Overgrown

James Blake

Republic – 2013
par Denis, le 10 avril 2013
8

Cette chronique exige d’emblée une précision contextuelle. Conscient de rompre avec la cohésion de façade que s’impose toute équipe de rédaction, l’auteur de ces lignes tient à faire savoir qu’il ne souscrivait pas à la mythique critique incendiaire qui, sur ce site même, avait salué la sortie du premier album de James Blake. Sans forcément dénier l’artificialité de ce premier effort (dont mon estimé confrère disait que « tout y [était] académique, bien-pensant et taillé sur mesure pour tous les nouveaux mondains que draine la génération Pitchfork ») et sans nier la faiblesse de certains de ses titres, je n’en avais pas moins été ponctuellement séduit par la délicate montée en puissance de “The Wilhelm Scream” et par la qualité de la reprise de “Limit To Your Love”, dont je n’étais pas loin de penser qu’elle parvenait à doubler l’intensité de l’un des meilleurs titres de Feist. J’étais plus circonspect à l’égard, par exemple, du degré zéro de l’arrangement mis en œuvre par les deux volets de “Lindesfarne”, mais je me disais que ce jeune type valait la peine qu’on s’y intéresse. Et quand, entre deux bidouillages électroniques hors album, l’intéressé se fend, avec “A Case of You”, d’une cover dont la classe confine à la grâce, je me dis que j’ai raison et que je n’ai pas à avoir honte.

Toutefois, ce positionnement contribue à m’isoler au sein du comité de rédaction. Quand, lors d’une réunion tenue dans les caves de son luxueux loft bruxellois, le rédac’ chef demande à l’équipe de chroniqueurs qui veut se charger de rendre compte d’Overgrown, le deuxième album de James Blake, les lazzi fusent et certains se demandent s’il ne vaut pas mieux passer carrément sous silence les productions de cet imposteur. Timidement, je lève la main et annonce que j’accepte de m’y risquer, éveillant dans le même geste le soupçon général. On me fait passer l’objet, certains crachent par terre après l’avoir touché et, quand il me parvient, j’ai comme l’impression d’avoir vendu mon âme.

Mais parlons-en, enfin, de ce disque. Plutôt complexe et résistant au premier abord, celui-ci se révèle en réalité bien plus abouti que son prédécesseur. Si le premier album du Londonien pouvait être reçu comme une mosaïque d’expérimentations hésitant entre pop, soul et post-dustep sans toujours parvenir à fédérer ces tendances, Overgrown est pour sa part fondé sur une ligne de conduite plus cohérente, qui parvient à faire dialoguer accents r'n'b, dubstep et boucles quasi-minimales (sur “Digital Lion”, coécrit avec Brian Eno, et, tout particulièrement, sur “Voyeur”, les deux meilleurs morceaux de l’album, on se prend à penser tantôt à Pantha du Prince, tantôt aux boîtes à rythmes de Radiohead).

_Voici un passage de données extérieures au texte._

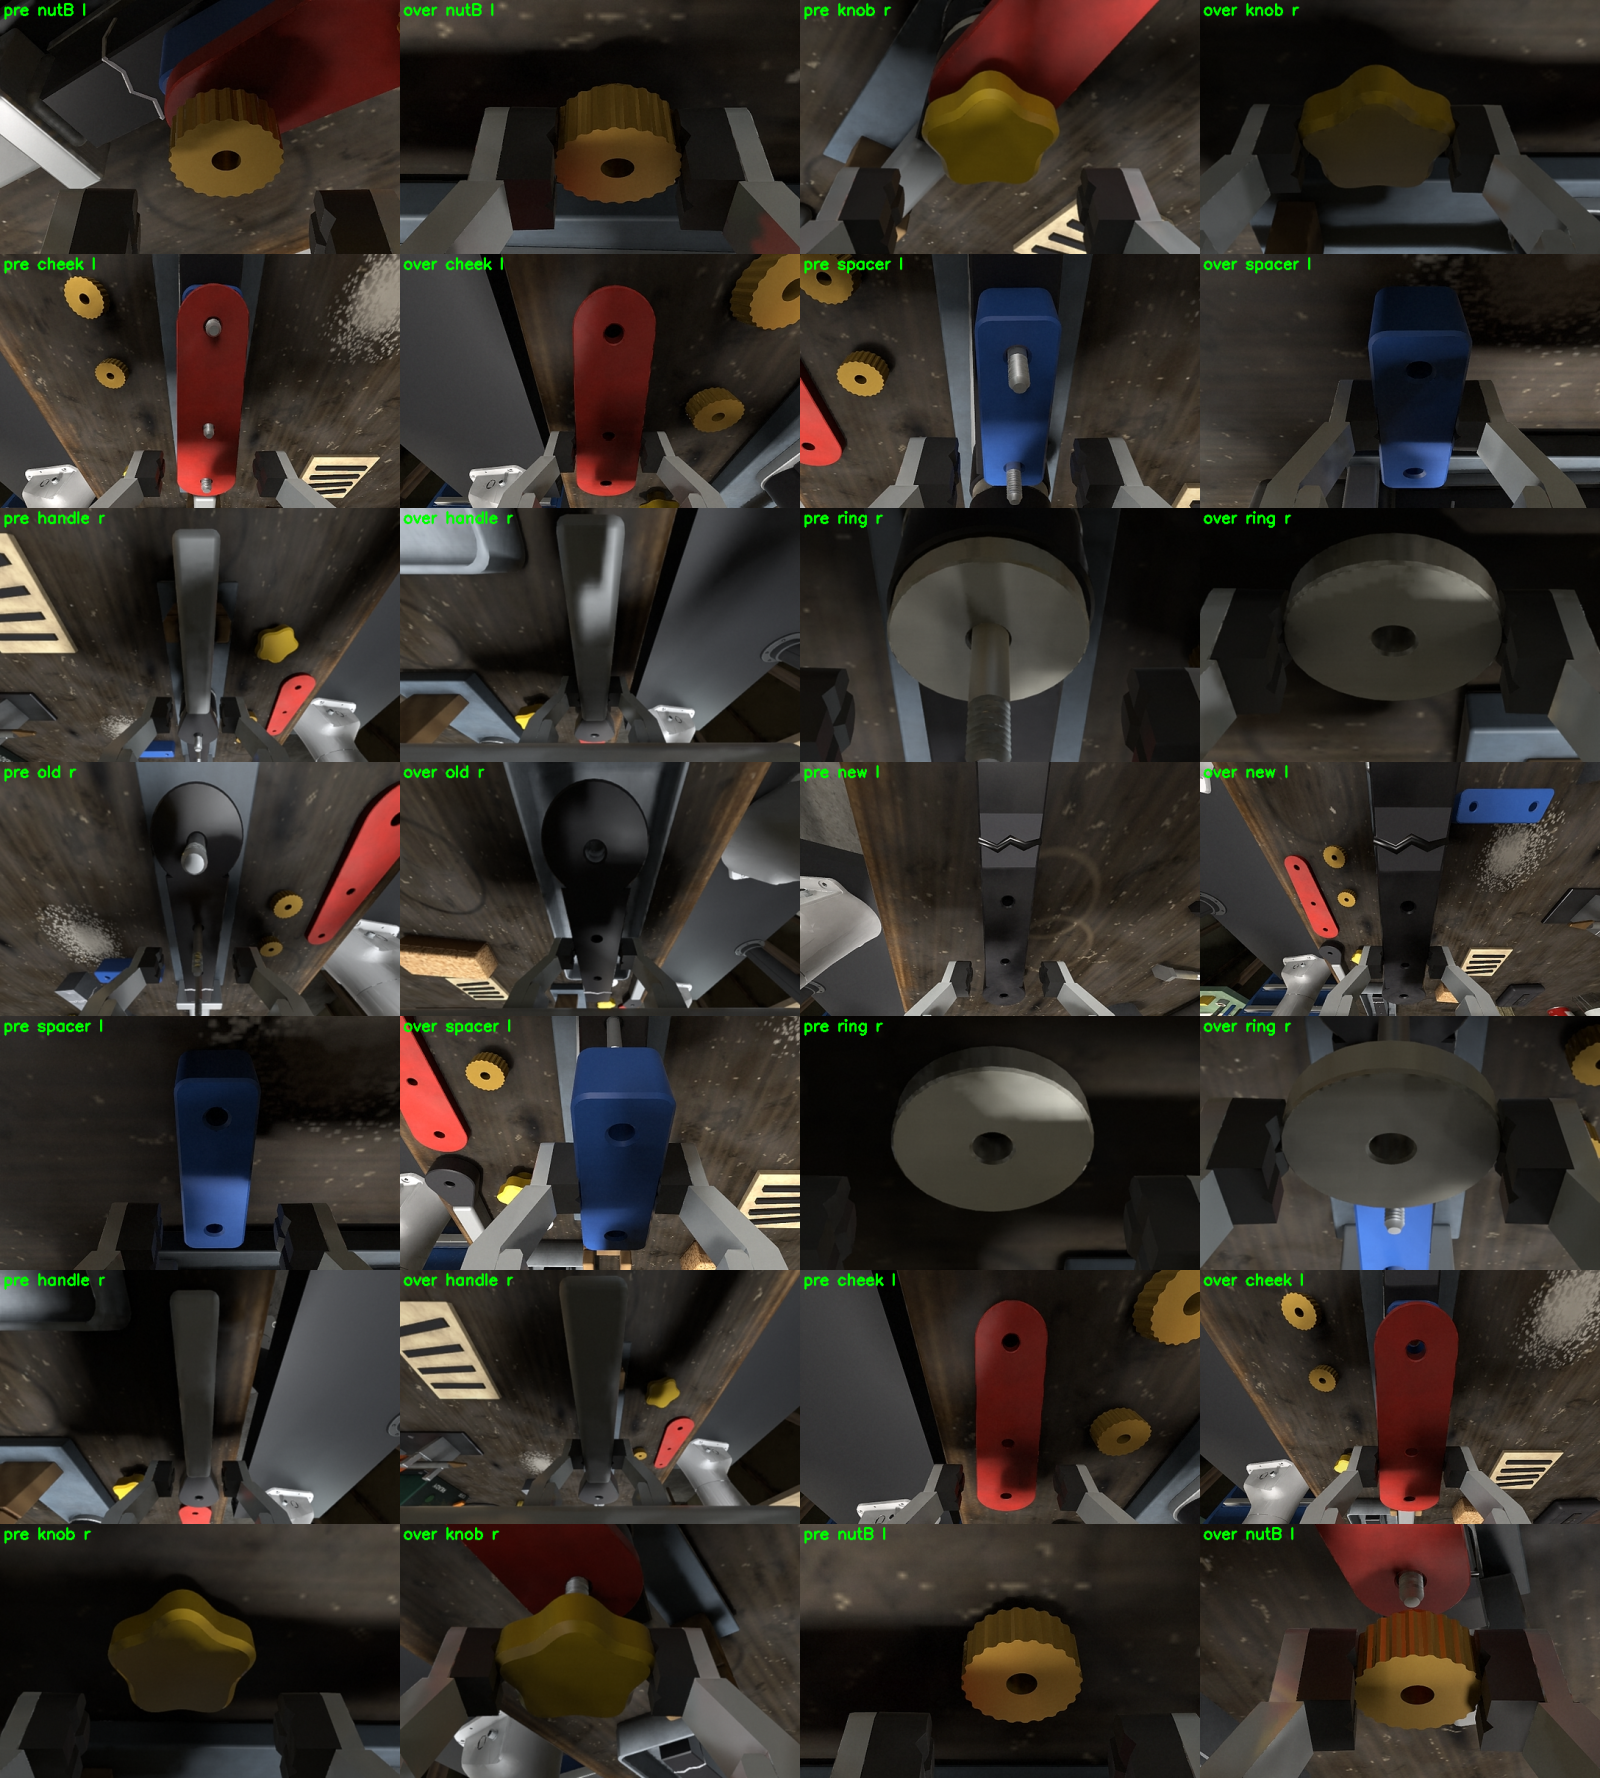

Le tout, comme de coutume, est porté par la voix de tête allègrement autotunée de Blake, qui irrite ou envoute selon les goûts. Sur “Take A Fall For Me”, l’articulation de celle-ci au flow du RZA décontenance à première écoute, mais finit progressivement par séduire.

Et, au fond, il en va ainsi de la totalité de ce deuxième effort. L’effet d’uniformité qu’il dégage peut dans un premier temps sembler procéder d’une production lisse, mais il n’en est rien : Overgrown est plutôt de ces albums qui s’apprivoisent et révèlent leur(s) qualité(s) à force d’écoute. Sans véritable titre-star éclipsant le reste des morceaux (comme cela avait pu être le cas avec “The Wilhelm Scream” et “Limit To Your Love”) et malgré quelques relatives platitudes (comme le dispensable “Retrograde”, qui finit rapidement par lasser), il se présente comme une succession avisée de compositions fouillées, riches en nappes et hybrides, sans que cela ne paraisse jamais ni forcé ni purement expérimental.

Aérien, racé et solide, Overgrown permet à James Blake de passer un palier et de s’affirmer comme l’un des artistes avec lesquels il va vraiment falloir compter au cours des années à venir. Malheureusement, diront certains.